In late morning the great Christmas feast
began. There were so many courses of roasted meat, oblong meat
pies, stewed meats with vegetables, fine white bread made
especially for this day, wine, and sweets that Aline soon lost
track of all she had eaten. There was even a whole roasted pig with
an apple in its mouth. Connie had told her when she protested about
the sheer volume of food that the scraps, along with extra food
that Adam had ordered prepared for the purpose, would be handed out
at the castle gate to any beggars who appeared there.
“But I do not think many souls will be abroad
today,” Connie added. “The weather is too unpleasant.”
When the long meal was over and the afternoon
was drawing toward evening, Adam rose from the high table. With
Blaise, Connie, and Aline following him, he went to the Yule log.
Amid much laughter, Adam sat down on the log.
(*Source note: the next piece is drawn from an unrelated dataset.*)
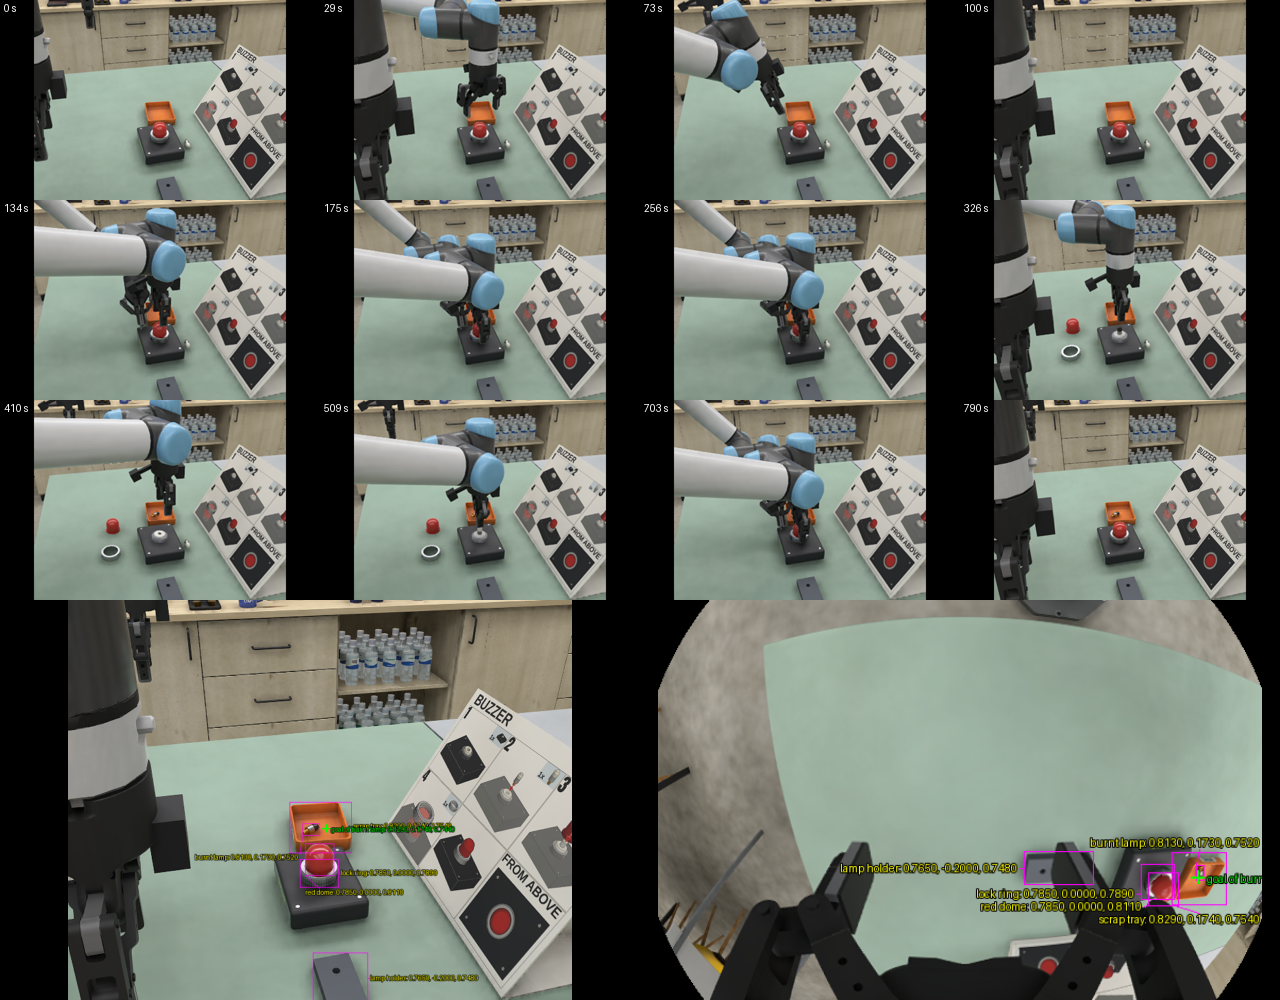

There he told a joke
about a knight in battle that brought tears of laughter to
everyone’s eyes except for Aline, who did not understand the punch
line. But she laughed politely and then applauded when Blaise took
Adam’s place sitting on the log and recited a story. Next it was
Connie’s turn. She sane a little song in a surprisingly sweet
voice, and actually smiled at her husband when Blaise joined in the
last line.
“Now you, Aline,” Adam said, taking her hand
and pulling her over to the log. “Before we can light it, everyone
here must tell a story or a jest, or sing a song.”